The big focus has to be on spending and those measures which can advance the recovery without adding to the deficit. Garrett’s proposals don’t fit those guidelines, and they certainly don’t fit the idea of having housing rejoin the economy after three long years of decline.

One of the participants in Friday’s debate is former Harvard president, Clinton era Treasury Secretary and senior Obama advisor Lawrence Summers. Earlier this week Summers penned a Washington Post article on the housing crisis. He identifies the housing sector as the key to any real recovery, and whether or not you agree with his prescriptions for assisting the start of that recovery, the Garrett approach is not one that can do anything but further diminish the availability of credit for home purchasers, a sort of Smoot Hawley for housing. Like the demands for the end of the mortgage interest deduction that regularly issue from smart people who don’t know housing, the continued attempts to impose pure theory on the American housing market which is deeply intertwined with American values and vision just doesn’t make a lick of political or economic sense right now.

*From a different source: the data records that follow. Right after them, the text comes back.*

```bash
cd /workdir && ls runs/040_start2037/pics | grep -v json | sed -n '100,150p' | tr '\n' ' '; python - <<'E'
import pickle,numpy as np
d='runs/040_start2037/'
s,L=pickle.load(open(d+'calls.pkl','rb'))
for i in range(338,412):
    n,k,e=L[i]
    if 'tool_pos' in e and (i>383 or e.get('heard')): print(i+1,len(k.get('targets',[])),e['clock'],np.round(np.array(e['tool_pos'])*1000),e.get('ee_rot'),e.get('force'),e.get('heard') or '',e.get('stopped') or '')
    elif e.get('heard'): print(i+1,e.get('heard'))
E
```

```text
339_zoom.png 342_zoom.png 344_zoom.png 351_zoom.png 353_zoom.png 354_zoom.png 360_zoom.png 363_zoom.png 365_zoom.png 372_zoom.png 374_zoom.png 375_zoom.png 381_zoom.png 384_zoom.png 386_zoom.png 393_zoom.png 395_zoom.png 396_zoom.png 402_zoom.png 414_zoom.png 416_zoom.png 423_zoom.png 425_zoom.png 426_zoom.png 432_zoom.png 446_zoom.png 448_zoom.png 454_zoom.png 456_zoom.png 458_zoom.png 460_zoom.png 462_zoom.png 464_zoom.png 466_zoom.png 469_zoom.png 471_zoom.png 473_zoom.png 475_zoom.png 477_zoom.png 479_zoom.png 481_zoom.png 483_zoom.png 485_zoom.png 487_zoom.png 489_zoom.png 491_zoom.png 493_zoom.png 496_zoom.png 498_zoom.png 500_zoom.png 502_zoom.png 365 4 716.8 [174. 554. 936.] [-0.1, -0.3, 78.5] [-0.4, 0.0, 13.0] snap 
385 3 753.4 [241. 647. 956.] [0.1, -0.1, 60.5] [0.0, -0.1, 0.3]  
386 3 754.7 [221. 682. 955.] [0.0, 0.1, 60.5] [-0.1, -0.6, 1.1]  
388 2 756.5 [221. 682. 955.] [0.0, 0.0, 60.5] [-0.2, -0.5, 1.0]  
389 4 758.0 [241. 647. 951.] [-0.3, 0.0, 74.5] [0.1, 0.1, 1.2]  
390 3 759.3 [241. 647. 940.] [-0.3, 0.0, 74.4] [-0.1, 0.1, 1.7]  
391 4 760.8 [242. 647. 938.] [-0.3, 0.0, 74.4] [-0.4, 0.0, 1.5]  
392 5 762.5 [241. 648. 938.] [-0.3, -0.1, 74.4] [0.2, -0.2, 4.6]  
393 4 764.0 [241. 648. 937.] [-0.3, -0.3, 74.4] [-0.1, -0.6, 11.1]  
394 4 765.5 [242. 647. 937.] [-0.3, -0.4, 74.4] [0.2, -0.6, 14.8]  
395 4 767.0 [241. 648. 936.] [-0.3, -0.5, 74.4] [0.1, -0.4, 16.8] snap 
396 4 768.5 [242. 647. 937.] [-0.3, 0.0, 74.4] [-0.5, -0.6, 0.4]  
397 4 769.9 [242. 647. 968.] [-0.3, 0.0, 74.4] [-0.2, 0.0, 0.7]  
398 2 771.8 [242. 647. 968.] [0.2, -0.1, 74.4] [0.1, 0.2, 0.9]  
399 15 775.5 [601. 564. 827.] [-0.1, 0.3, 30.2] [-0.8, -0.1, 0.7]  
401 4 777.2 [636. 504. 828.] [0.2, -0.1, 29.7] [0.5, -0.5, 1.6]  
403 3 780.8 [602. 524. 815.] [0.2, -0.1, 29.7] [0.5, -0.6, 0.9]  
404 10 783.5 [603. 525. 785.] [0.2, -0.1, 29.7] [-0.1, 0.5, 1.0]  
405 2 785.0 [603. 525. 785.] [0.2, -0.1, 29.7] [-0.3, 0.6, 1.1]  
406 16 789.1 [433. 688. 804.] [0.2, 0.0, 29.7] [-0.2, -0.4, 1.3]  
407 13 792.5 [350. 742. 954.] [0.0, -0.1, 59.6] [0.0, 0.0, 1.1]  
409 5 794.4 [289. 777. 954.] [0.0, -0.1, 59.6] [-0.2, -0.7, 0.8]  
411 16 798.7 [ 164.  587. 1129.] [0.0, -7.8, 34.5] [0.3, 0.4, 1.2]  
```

The hard fall of housing has a lot of reasons, and the GSEs are of course culprits. But the key task now is defeating the president and getting the economy and national security into responsible, competent hands. Ideologically appealing “big fixes” are exactly the wrong way to talk to homeowners across the country about their biggest investments and their most valuable tax advantage, and exactly what Democrats will use to cudgel the GOP nominee before audiences of homeowners.

If there is even one conservative political professional who thinks it is a good idea for the GOP to threaten home prices, send me a link.